A Myosin Light Chain Is Critical for Fungal Growth Robustness in Candida albicans

In a number of elongated cells, such as fungal hyphae, a vesicle cluster is observed at the growing tip. This cluster, called a Spitzenkorper, has been suggested to act as a vesicle supply center, yet analysis of its function is challenging, as a majority of components identified thus far are essential for growth. Here, we probe the function of the Spitzenkorper in the human fungal pathogen Candida albicans, using genetics and synthetic physical interactions (SPI). We show that the C. albicans Spitzenkorper is comprised principally of secretory vesicles. Mutant strains lacking the Spitzenkorper component myosin light chain 1 (Mlc1) or having a SPI between Mlc1 and either another Spitzenkorper component, the Rab GTPase Sec4, or prenylated green fluorescent protein (GFP), are viable and still exhibit a Spitzenkorper during filamentous growth.

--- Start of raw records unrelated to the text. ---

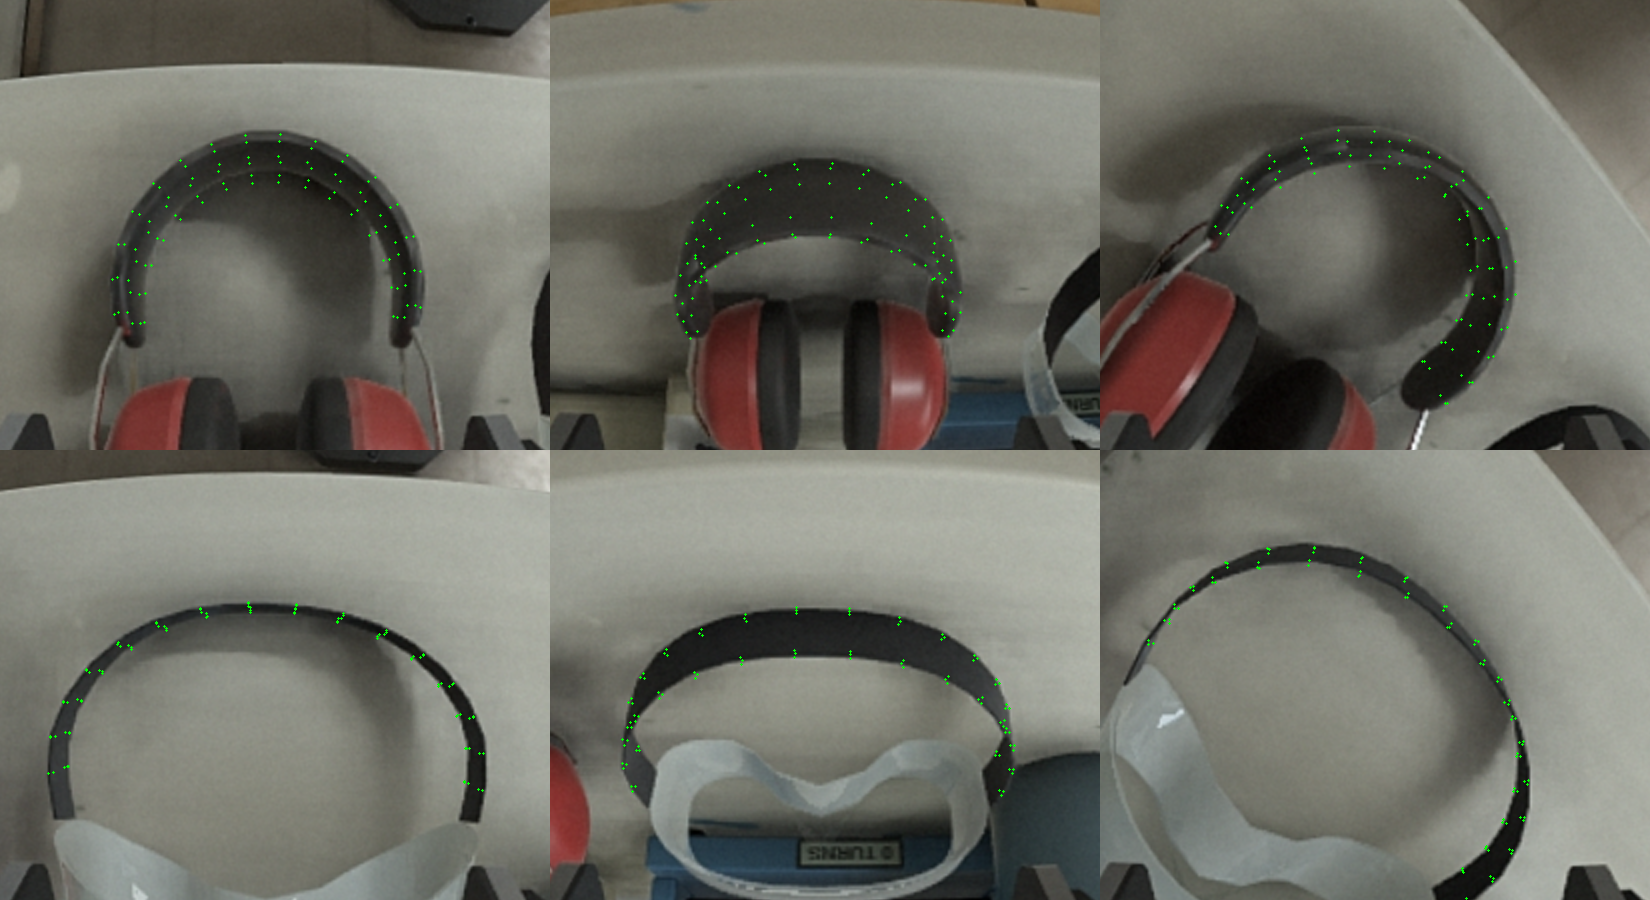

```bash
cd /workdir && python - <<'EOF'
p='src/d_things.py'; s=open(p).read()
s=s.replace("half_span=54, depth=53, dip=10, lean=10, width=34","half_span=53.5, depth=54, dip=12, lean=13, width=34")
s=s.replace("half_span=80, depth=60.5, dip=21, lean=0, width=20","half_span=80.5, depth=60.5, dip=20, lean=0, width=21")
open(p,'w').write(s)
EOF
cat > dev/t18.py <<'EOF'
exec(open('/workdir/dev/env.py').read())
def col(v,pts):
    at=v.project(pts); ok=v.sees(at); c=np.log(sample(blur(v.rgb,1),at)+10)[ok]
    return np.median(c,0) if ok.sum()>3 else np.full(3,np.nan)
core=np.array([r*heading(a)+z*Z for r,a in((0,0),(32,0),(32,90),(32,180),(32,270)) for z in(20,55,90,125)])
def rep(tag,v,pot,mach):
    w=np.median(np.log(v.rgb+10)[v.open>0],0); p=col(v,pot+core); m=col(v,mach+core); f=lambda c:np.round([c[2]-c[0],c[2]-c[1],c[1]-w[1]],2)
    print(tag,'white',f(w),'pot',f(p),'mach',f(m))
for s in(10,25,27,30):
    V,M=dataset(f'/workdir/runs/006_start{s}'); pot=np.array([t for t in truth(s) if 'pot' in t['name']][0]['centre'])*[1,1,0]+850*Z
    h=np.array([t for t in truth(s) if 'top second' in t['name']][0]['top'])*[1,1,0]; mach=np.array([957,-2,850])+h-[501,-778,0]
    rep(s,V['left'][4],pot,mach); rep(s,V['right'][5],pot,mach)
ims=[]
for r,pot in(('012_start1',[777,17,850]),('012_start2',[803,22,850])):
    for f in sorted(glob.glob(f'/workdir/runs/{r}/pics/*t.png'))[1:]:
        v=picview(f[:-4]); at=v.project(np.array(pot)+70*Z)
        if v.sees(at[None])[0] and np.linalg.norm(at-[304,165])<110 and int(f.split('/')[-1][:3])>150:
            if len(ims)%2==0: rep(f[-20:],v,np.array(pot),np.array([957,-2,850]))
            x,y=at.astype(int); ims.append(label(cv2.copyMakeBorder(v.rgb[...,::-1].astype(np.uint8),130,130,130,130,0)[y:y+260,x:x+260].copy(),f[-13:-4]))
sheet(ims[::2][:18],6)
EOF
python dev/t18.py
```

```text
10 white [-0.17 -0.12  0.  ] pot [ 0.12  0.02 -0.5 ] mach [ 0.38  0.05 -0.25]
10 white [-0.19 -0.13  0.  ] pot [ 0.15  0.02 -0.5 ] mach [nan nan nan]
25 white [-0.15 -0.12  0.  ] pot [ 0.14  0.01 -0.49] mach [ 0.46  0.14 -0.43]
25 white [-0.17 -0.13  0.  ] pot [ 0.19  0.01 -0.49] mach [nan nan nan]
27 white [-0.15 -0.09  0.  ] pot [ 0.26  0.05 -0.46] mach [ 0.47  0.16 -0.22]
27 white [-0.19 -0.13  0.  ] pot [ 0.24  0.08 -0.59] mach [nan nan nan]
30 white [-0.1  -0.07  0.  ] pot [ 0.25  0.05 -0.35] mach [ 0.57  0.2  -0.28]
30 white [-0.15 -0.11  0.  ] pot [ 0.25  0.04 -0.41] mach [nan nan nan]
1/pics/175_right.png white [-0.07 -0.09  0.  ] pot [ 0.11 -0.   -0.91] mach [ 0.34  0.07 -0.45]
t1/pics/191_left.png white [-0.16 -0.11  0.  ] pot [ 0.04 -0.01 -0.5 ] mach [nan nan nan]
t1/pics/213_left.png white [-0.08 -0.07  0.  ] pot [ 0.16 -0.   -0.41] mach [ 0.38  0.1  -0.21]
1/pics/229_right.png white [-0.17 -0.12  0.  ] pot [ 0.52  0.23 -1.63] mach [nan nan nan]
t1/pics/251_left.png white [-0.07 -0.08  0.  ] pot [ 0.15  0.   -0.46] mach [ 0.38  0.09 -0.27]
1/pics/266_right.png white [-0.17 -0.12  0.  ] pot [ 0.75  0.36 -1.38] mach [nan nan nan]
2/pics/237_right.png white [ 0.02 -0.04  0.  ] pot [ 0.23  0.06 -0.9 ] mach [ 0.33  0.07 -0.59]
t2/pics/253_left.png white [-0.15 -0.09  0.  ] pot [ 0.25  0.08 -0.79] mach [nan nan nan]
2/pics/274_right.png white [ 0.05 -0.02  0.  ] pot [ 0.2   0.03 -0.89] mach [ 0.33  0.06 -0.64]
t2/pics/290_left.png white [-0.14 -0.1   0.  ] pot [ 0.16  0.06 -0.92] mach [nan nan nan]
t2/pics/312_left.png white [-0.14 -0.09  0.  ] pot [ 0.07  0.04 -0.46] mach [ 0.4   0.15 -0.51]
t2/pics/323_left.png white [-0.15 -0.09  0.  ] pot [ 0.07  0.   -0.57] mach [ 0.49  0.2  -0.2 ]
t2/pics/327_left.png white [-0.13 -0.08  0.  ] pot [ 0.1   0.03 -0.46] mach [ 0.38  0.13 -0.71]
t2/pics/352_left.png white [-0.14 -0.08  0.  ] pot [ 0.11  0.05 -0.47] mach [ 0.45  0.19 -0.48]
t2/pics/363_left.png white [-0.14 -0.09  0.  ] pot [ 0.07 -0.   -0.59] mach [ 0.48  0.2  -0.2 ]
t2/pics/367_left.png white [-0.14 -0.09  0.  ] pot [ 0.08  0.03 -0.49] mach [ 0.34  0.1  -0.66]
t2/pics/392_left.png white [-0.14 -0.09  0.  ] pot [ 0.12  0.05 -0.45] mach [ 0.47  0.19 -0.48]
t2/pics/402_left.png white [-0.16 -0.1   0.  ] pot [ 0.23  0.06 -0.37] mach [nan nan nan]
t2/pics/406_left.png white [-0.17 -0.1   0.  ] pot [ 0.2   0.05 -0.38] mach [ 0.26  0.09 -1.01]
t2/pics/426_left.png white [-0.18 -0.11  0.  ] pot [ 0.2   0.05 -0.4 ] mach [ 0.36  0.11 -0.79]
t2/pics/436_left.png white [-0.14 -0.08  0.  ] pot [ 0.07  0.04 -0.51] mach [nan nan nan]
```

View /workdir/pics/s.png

Strikingly, all of these mutants formed filaments with increased diameters and extension rates, indicating that Mlc1 negatively regulates myosin V, Myo2, activity. The results of our quantitative studies reveal a strong correlation between filament diameter and extension rate, which is consistent with the vesicle supply center model for fungal tip growth. Together, our results indicate that the Spitzenkorper protein Mlc1 is important for growth robustness and reveal a critical link between filament morphology and extension rate. IMPORTANCE Hyphal tip growth is critical in a range of fungal pathogens, in particular for invasion into animal and plant tissues. In Candida albicans, as in many fila-mentous fungi, a cluster of vesicles, called a Spitzenkorper, is observed at the tip of growing hyphae that is thought to function as a vesicle supply center. A central prediction of the vesicle supply center model is that the filament diameter is proportional to the extension rate. Here, we show that mutants lacking the Spitzenkorper component myosin light chain 1 (Mlc1) or having synthetic physical interactions between Mlc1 and either another Spitzenkorper component or prenylated GFP, are defective in filamentous growth regulation, exhibiting a range of growth rates and sizes, with a strong correlation between diameter and extension rate. These results suggest that the Spitzenkorper is important for growth robustness and reveal a critical link between filament morphology and extension rate.